Humanists, armchair pundits, UN supporters are agonizing over the failure of the West to discriminate in its choices of action/inaction, in view of the R2P concept of intervening to avert mass atrocity, as a last resort of international reaction. Wait: didn't Vladimir Putin whisper sweet escape from 'red lines' into Barack Obama's ears about diplomacy being far superior than military action to stop a regime's president from ordering chemical attacks on his own people?

Libya is a wreck, Syria has imploded, Iraq is rent asunder and Iran is in the ascendancy while cleaving to its nuclear program that sanctions stalled, but American assurances have given Iran reason to believe it will soon have ample financial resources restored so it can continue paying its proxy terrorist militias, while simultaneously perfecting and accelerating its nuclear agenda.
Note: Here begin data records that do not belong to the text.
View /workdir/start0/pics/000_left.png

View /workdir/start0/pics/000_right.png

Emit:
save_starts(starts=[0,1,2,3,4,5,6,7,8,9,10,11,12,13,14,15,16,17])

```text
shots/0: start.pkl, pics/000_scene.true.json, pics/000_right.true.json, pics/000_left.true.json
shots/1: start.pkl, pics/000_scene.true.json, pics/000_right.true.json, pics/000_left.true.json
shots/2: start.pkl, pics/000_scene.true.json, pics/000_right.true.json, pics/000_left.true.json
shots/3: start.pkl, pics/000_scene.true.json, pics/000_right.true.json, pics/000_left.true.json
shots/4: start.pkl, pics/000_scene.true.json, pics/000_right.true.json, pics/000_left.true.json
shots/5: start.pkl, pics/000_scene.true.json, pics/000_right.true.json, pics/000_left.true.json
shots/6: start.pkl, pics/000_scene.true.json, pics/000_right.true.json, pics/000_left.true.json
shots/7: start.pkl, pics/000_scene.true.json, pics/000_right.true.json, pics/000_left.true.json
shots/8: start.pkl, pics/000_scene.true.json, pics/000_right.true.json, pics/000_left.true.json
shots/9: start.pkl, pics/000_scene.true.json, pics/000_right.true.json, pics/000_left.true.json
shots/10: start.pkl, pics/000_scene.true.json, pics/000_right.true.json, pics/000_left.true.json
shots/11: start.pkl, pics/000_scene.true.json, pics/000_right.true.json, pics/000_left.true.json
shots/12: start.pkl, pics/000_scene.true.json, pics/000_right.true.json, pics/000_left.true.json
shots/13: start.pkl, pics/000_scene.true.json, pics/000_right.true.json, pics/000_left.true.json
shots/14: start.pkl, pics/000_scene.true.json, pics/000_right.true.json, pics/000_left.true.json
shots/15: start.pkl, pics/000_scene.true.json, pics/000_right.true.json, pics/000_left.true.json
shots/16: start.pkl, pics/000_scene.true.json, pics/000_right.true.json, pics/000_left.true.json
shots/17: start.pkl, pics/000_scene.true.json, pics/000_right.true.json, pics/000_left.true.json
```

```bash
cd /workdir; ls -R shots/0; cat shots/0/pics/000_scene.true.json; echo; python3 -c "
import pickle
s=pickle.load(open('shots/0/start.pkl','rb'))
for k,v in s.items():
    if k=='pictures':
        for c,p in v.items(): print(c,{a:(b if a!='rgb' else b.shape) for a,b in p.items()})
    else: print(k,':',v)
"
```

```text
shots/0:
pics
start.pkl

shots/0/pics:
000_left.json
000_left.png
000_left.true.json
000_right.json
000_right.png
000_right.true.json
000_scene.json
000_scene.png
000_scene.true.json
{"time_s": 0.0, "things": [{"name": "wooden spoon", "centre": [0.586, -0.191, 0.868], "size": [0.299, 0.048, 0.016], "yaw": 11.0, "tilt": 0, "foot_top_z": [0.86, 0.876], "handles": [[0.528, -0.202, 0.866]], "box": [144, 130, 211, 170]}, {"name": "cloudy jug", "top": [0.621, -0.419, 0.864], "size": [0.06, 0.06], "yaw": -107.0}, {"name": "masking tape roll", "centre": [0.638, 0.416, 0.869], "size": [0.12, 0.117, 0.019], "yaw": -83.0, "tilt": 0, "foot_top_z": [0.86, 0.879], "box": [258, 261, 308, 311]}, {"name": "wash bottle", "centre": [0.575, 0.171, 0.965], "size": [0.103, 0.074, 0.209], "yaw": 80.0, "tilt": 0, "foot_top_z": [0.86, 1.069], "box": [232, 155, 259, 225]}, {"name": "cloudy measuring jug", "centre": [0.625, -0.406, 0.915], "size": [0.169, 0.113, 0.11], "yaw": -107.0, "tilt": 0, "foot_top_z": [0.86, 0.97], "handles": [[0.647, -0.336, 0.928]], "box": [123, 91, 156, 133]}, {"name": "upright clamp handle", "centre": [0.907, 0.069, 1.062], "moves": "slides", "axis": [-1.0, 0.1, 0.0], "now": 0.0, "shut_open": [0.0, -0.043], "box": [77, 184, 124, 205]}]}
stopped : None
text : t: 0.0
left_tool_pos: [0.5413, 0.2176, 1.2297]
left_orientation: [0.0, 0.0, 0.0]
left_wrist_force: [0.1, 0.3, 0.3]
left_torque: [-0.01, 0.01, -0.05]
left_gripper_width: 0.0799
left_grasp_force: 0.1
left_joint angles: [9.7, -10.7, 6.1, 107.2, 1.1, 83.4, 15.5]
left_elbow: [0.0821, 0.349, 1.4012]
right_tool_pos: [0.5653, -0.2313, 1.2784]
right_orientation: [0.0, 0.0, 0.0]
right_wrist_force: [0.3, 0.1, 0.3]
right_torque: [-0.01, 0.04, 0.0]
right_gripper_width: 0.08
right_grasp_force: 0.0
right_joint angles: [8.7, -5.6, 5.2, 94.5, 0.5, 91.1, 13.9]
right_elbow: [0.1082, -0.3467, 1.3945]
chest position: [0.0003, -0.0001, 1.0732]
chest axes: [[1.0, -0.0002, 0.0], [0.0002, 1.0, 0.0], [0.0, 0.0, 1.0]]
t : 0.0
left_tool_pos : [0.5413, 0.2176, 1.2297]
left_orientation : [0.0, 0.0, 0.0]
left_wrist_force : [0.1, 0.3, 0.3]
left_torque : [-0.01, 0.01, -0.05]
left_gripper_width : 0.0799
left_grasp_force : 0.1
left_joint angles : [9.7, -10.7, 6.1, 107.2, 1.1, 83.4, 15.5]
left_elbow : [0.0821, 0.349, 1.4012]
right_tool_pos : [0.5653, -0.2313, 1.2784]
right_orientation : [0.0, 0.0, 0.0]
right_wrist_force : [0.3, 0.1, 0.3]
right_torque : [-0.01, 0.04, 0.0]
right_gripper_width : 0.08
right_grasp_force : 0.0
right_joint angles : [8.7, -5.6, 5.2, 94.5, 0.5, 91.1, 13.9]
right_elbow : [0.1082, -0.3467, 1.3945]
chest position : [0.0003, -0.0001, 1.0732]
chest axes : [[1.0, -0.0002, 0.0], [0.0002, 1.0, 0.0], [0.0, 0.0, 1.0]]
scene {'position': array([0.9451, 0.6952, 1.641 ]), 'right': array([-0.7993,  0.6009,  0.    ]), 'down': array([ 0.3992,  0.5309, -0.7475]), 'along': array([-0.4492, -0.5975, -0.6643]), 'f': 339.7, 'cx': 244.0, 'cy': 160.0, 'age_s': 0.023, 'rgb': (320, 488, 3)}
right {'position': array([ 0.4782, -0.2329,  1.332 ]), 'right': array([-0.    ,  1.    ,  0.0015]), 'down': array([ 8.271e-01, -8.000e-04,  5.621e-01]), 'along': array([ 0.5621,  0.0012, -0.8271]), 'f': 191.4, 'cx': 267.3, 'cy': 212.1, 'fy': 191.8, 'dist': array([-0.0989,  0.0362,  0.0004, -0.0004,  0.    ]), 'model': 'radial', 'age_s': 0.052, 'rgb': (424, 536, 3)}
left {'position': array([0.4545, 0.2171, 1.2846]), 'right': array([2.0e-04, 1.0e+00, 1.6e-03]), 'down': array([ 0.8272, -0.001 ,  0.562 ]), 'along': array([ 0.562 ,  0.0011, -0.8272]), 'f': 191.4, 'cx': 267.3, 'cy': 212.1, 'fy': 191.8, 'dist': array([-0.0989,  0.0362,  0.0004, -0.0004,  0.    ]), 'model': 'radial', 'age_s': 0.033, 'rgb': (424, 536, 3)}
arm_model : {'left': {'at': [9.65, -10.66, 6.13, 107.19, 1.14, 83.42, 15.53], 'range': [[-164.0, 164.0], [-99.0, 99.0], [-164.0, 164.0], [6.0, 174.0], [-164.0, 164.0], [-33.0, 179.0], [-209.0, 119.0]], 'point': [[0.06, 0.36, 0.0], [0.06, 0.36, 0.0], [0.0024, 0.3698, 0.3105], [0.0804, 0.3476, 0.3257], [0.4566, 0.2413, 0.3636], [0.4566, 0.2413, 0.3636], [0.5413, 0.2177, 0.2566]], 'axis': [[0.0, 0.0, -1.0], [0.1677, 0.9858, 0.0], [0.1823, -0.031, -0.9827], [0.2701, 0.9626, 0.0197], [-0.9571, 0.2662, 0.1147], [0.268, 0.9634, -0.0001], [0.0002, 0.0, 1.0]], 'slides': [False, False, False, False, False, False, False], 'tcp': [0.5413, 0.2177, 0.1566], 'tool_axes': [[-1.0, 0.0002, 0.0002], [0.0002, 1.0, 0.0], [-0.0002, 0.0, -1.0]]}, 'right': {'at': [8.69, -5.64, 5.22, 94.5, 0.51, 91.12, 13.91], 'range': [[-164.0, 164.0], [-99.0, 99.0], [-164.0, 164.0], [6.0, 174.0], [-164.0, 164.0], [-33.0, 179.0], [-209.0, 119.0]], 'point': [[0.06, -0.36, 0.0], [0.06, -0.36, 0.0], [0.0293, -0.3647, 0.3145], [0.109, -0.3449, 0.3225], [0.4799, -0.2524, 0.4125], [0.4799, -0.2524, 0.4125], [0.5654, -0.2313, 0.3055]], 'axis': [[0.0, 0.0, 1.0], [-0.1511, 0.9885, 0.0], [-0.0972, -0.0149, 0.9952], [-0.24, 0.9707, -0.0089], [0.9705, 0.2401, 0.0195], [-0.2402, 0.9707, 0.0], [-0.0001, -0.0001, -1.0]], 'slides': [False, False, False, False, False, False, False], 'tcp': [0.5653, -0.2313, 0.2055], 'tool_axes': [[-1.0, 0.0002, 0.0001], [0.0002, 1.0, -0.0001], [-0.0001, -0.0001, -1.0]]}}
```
This is the Middle East going to hell in a handbasket; the question is the spread of the hellacious dysfunctional threats entering Europe via Libya as Muslims from Africa and the Middle East desperately flee their countries of origin which have become cement mixers using humans as the fixative to pave their way to total breakdown in a mass psychosis of hatred known as Islamist jihad.

Photo by Antonio Parrinello/Reuters
A navy ship filled with migrants left Sicily's Augusta harbor on June 1, 2014. Italian navy patrol ships rescued more than 3,500 migrants in May 2014, as the crisis in the southern Mediterranean escalated last year. A total of 3,612 people from Syria and North Africa were recovered from 11 boats and taken to other ports in Sicily and Lampedusa.